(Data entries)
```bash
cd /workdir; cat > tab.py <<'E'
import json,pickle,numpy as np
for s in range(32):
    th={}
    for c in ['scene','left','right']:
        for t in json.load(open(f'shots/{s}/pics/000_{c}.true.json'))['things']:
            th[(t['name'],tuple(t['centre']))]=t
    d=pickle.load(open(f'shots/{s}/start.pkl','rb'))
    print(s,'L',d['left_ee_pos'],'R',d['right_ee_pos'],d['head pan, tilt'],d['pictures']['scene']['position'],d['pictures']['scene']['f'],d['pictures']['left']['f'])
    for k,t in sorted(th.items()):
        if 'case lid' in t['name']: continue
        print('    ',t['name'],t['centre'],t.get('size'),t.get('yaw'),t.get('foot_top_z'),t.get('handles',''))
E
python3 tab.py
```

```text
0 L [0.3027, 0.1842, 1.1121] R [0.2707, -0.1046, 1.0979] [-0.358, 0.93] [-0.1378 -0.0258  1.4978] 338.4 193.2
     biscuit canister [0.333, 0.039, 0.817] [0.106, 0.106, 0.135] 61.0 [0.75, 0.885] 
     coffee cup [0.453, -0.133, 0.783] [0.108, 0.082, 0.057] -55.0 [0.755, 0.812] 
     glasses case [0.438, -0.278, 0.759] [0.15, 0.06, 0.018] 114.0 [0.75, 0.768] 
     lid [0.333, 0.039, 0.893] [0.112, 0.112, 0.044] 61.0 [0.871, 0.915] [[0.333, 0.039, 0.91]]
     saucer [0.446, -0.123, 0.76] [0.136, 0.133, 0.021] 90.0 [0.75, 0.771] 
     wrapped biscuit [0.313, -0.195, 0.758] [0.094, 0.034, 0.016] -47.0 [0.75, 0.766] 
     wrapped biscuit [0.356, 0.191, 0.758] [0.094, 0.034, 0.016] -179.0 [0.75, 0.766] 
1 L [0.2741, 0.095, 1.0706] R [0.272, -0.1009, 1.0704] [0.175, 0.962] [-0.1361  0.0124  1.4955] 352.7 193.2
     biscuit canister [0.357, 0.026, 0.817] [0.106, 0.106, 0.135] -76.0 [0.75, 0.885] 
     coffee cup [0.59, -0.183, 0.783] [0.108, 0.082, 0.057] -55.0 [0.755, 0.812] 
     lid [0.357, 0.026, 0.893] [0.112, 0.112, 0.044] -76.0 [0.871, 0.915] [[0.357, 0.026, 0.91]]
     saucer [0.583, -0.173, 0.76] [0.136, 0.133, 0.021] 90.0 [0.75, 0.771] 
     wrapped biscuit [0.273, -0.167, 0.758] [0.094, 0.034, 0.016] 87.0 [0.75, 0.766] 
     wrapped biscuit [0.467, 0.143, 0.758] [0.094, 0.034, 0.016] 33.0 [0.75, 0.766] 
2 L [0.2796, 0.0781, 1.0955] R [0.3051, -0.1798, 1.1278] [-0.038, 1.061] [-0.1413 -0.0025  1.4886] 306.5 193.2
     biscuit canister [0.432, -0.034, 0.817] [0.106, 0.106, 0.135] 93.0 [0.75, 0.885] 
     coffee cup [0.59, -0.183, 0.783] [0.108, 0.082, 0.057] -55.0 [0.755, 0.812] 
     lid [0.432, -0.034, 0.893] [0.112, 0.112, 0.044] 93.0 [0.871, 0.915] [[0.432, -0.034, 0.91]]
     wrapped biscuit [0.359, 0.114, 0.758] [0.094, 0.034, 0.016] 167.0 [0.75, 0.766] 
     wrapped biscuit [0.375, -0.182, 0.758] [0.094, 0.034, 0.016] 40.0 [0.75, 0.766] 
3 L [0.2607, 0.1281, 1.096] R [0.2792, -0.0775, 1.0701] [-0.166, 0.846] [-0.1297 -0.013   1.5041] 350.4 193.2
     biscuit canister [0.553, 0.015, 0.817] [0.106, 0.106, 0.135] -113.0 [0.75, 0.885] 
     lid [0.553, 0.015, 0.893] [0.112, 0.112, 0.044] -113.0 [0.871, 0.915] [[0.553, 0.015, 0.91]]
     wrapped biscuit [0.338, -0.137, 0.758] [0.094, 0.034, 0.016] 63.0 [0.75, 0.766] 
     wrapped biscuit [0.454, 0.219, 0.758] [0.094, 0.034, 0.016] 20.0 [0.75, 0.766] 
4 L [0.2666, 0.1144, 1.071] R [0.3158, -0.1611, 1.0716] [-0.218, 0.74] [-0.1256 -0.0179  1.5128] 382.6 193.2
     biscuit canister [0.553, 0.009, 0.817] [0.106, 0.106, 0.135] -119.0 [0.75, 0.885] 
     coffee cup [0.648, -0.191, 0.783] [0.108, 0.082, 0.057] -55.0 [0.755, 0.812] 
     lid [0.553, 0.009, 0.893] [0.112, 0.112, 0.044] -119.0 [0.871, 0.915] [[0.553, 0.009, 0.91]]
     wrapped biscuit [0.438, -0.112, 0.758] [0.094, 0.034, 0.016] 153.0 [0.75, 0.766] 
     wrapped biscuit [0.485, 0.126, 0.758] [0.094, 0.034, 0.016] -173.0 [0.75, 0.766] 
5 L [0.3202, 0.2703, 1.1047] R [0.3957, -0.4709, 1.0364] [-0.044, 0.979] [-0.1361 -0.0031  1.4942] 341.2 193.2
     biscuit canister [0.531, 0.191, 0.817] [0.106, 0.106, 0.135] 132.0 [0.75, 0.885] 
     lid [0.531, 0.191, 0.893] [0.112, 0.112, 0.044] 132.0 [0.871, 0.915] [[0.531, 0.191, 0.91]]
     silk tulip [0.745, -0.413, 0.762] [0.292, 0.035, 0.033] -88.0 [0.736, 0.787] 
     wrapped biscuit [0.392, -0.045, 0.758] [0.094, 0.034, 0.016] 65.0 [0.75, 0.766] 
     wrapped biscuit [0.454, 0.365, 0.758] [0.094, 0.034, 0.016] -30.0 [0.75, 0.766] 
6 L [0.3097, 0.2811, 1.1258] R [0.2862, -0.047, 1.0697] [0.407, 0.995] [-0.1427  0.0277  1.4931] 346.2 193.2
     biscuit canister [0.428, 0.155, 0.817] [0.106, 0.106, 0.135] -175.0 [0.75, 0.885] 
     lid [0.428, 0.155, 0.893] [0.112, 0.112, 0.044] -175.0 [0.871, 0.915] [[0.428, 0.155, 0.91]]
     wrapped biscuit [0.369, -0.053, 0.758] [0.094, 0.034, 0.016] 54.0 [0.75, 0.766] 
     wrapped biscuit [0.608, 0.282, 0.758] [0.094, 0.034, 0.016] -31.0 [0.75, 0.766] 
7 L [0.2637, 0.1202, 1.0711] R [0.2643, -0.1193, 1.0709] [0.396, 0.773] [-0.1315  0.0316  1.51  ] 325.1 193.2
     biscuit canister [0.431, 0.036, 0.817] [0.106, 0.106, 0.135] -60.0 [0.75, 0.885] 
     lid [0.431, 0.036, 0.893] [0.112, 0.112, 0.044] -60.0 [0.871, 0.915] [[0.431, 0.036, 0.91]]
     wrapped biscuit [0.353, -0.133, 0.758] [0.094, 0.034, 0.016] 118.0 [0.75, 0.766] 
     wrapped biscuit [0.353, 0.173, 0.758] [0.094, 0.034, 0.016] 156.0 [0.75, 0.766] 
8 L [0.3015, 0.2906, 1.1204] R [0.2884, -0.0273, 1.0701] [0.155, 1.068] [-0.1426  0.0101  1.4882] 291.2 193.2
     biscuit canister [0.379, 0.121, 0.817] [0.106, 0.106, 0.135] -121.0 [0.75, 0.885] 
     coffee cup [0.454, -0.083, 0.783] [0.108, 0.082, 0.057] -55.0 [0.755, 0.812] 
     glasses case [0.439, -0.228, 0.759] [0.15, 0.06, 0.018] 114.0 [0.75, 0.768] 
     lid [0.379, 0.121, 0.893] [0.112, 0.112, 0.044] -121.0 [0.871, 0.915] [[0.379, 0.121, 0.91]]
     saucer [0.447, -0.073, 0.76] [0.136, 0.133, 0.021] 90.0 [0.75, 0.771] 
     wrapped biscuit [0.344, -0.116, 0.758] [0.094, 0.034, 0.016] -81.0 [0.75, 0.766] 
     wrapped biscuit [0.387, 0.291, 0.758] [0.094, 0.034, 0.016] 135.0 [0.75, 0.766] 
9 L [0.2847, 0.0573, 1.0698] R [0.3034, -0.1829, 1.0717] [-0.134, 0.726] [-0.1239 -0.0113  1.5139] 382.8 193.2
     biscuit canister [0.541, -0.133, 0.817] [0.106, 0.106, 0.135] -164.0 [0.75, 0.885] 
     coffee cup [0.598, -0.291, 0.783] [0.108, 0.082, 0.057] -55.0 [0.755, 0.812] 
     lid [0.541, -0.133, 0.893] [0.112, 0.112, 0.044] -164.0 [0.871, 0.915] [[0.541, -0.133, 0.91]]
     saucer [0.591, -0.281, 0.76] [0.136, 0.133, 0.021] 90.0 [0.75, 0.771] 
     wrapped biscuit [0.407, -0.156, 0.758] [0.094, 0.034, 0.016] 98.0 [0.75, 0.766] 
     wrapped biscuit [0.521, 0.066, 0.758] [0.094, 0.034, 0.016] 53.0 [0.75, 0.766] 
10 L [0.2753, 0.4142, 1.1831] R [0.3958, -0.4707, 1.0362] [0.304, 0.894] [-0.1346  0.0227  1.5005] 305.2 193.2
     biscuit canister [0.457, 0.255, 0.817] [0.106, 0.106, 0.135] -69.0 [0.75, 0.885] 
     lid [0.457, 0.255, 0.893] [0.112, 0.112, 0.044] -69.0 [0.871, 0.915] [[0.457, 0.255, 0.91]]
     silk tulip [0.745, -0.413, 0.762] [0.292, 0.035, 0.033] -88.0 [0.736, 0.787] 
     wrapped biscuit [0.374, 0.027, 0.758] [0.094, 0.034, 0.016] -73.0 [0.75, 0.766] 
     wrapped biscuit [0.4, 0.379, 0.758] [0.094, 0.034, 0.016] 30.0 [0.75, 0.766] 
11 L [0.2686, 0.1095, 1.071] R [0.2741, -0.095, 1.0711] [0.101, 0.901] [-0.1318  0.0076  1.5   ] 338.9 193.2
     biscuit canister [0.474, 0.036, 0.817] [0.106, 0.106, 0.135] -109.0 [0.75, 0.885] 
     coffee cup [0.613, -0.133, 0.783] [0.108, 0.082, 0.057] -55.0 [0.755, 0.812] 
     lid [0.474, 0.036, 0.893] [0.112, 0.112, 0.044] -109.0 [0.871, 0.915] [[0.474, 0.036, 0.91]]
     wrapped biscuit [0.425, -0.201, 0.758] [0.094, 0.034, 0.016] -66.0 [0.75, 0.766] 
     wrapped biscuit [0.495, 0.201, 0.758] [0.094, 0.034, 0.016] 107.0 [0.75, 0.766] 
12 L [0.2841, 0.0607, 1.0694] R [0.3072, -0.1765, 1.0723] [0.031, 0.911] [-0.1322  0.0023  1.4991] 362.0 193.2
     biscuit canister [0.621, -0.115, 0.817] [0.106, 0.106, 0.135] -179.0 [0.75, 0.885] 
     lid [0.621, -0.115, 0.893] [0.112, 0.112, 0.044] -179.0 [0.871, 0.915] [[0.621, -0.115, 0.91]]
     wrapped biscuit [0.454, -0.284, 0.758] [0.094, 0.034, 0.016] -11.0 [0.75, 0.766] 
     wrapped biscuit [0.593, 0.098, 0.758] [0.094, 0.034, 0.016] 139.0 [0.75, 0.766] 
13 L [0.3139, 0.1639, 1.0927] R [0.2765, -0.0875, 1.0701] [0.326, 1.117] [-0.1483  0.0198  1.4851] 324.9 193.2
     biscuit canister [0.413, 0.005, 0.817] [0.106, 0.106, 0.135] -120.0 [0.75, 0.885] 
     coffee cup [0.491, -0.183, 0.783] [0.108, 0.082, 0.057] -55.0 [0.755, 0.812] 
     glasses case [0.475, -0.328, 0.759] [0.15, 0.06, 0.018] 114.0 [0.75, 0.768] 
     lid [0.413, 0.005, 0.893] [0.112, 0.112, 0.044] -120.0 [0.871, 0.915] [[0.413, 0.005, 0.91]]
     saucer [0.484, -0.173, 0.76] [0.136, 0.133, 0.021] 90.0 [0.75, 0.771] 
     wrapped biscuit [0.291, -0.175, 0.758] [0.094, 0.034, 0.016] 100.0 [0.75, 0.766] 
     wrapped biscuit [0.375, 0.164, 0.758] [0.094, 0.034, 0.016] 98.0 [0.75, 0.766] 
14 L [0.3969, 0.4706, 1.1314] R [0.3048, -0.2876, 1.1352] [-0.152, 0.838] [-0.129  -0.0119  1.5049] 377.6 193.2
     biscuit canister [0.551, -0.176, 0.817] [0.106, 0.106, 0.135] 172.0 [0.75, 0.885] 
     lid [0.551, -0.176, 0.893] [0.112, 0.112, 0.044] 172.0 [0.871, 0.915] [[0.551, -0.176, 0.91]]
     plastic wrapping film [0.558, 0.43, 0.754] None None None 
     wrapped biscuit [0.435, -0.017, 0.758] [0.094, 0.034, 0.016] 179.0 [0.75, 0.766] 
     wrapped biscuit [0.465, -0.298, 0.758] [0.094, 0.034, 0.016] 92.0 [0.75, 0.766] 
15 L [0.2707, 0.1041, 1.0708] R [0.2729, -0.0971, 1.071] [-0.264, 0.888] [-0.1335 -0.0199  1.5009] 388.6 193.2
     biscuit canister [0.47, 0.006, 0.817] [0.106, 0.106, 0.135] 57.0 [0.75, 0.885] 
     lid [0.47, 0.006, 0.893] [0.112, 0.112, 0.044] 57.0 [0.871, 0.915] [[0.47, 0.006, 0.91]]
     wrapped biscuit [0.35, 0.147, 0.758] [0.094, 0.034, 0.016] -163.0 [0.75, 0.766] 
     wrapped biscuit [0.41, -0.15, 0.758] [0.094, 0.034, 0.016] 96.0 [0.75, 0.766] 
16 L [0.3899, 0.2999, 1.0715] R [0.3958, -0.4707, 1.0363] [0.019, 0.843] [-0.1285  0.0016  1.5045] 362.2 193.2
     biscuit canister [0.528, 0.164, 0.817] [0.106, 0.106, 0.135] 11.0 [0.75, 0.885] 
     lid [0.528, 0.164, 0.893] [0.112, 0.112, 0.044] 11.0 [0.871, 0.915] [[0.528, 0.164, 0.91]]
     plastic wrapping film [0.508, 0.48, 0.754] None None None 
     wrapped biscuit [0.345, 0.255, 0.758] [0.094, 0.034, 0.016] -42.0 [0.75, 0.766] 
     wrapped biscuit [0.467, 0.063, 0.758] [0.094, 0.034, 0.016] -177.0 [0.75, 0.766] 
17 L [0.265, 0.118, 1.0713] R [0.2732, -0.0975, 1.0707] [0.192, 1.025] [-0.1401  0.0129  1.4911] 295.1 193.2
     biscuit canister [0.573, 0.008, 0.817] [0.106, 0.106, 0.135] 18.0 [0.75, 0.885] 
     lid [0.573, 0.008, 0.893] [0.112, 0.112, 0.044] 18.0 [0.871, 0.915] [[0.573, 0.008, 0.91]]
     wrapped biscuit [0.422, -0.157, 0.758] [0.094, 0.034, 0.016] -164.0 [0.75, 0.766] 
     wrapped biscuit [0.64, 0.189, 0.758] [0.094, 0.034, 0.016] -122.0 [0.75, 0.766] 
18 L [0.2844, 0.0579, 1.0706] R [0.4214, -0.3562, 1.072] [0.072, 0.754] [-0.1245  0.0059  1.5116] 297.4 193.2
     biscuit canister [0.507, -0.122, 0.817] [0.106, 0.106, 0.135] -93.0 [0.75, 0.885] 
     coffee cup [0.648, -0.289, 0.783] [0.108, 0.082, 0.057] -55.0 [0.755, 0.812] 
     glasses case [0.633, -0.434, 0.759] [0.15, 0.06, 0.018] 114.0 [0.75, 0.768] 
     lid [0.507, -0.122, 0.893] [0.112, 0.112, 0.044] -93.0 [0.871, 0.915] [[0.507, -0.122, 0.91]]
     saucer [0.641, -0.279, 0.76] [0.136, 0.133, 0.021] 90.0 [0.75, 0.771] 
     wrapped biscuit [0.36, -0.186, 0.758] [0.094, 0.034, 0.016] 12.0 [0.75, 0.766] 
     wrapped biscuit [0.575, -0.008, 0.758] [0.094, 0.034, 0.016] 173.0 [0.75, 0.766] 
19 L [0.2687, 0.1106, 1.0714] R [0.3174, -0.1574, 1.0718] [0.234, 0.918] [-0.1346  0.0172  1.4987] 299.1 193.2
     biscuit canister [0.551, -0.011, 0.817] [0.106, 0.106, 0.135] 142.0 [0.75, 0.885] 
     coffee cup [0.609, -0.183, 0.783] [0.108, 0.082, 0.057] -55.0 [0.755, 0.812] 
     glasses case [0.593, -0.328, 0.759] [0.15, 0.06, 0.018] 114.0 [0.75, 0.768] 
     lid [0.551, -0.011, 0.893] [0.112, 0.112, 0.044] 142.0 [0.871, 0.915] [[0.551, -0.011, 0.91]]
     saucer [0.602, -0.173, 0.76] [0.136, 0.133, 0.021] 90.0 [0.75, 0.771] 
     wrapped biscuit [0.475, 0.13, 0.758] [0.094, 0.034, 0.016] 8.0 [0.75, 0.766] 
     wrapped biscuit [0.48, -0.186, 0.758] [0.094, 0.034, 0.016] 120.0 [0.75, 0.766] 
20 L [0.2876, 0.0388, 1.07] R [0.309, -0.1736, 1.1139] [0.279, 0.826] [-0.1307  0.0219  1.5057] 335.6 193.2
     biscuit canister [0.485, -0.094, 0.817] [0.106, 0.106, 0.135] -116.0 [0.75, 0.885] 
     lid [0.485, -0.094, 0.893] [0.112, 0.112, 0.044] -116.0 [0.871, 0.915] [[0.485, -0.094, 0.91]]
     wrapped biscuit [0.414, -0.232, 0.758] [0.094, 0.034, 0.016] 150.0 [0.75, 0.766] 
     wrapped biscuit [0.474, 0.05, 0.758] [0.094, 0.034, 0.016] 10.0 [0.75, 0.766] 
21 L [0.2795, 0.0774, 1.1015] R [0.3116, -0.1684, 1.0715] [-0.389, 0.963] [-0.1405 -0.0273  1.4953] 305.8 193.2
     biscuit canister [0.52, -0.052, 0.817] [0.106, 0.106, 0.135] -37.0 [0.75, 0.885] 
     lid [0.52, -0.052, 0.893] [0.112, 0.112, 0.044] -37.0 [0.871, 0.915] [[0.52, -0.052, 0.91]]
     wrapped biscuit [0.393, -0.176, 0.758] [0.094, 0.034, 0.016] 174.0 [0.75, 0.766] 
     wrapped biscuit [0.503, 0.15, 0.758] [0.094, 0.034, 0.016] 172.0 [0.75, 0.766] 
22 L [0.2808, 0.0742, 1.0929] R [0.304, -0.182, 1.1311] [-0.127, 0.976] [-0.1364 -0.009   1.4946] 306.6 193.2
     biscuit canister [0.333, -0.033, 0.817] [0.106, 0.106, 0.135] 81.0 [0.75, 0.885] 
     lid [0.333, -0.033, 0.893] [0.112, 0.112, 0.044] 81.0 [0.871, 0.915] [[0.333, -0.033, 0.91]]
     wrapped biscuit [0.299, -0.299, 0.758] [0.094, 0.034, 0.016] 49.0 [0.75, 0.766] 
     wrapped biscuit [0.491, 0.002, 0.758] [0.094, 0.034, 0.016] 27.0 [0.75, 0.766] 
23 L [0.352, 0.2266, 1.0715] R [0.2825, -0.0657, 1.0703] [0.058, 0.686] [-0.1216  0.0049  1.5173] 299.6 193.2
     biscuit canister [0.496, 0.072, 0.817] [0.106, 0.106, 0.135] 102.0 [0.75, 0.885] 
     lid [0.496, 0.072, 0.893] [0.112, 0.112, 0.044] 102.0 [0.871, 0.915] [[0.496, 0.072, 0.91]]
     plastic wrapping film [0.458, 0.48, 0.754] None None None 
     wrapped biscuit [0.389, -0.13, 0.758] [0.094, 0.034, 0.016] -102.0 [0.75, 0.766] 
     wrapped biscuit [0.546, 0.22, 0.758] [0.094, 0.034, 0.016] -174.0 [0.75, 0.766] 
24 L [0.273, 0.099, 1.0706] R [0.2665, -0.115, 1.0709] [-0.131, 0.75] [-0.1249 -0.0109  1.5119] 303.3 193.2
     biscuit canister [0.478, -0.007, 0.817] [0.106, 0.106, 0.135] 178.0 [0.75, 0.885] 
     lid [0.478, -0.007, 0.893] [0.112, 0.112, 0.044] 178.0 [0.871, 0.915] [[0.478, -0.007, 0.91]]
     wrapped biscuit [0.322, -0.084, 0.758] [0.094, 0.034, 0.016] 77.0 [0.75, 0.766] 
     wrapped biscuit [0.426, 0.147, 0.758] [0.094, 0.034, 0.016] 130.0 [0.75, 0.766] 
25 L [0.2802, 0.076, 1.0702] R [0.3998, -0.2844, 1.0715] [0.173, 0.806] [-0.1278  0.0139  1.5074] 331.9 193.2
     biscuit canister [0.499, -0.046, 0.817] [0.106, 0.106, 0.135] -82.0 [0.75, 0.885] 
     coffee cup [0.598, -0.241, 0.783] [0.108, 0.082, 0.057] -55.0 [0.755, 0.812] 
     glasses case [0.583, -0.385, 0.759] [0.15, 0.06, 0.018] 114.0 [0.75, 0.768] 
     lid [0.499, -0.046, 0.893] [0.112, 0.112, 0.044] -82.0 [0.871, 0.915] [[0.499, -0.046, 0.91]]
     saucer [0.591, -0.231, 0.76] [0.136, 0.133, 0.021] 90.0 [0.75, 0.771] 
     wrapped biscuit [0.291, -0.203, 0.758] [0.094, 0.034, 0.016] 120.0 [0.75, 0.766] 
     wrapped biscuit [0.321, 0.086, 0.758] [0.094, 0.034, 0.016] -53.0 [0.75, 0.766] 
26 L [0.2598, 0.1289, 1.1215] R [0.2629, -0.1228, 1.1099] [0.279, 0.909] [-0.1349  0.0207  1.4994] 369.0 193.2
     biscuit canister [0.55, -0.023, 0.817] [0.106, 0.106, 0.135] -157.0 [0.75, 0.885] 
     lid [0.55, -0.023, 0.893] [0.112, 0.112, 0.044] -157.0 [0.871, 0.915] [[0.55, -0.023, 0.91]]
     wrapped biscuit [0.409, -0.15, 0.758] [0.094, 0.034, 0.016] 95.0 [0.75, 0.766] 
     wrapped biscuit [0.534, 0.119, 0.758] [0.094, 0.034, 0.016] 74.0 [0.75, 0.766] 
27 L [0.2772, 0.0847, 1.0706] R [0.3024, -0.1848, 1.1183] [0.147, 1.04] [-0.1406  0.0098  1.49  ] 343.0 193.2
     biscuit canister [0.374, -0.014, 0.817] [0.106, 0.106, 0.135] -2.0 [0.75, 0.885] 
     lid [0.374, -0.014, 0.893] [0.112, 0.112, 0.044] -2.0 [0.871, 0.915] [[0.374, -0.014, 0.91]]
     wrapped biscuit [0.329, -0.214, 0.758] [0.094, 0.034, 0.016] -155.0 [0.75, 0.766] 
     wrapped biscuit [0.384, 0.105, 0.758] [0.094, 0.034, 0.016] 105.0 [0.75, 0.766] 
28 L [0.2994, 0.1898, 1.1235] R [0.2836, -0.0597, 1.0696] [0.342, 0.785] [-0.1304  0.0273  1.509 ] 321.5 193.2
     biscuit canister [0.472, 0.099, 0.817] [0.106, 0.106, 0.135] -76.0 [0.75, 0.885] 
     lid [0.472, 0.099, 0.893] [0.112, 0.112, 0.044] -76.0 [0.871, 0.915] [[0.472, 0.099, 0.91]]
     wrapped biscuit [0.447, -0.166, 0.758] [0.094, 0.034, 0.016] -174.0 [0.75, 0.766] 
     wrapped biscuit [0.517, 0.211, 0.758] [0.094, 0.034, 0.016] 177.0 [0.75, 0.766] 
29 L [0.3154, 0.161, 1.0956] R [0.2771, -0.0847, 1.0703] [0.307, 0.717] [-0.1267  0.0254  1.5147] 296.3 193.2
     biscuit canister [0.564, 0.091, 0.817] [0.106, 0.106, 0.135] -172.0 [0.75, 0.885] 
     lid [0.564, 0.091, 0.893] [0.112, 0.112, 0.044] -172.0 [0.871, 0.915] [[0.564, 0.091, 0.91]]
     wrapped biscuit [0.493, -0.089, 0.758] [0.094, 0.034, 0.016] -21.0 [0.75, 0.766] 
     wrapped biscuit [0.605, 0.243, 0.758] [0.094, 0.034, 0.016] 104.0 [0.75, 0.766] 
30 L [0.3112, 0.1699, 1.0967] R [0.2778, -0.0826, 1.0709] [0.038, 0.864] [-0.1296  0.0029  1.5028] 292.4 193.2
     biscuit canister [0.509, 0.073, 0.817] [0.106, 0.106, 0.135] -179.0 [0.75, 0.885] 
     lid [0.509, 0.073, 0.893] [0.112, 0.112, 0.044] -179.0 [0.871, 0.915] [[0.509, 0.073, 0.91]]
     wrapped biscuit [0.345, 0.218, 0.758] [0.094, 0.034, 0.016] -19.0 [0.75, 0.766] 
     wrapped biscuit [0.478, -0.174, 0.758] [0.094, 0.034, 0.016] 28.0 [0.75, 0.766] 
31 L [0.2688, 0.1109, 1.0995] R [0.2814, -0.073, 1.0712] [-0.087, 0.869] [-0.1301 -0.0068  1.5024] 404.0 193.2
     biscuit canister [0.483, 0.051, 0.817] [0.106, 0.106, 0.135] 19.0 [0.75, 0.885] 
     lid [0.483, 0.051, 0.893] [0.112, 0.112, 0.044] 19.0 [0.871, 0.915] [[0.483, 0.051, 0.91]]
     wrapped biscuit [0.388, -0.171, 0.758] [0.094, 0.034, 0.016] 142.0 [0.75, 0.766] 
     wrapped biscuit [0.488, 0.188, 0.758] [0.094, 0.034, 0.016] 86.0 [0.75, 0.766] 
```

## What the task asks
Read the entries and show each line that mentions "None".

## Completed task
     plastic wrapping film [0.558, 0.43, 0.754] None None None 
     plastic wrapping film [0.508, 0.48, 0.754] None None None 
     plastic wrapping film [0.458, 0.48, 0.754] None None None 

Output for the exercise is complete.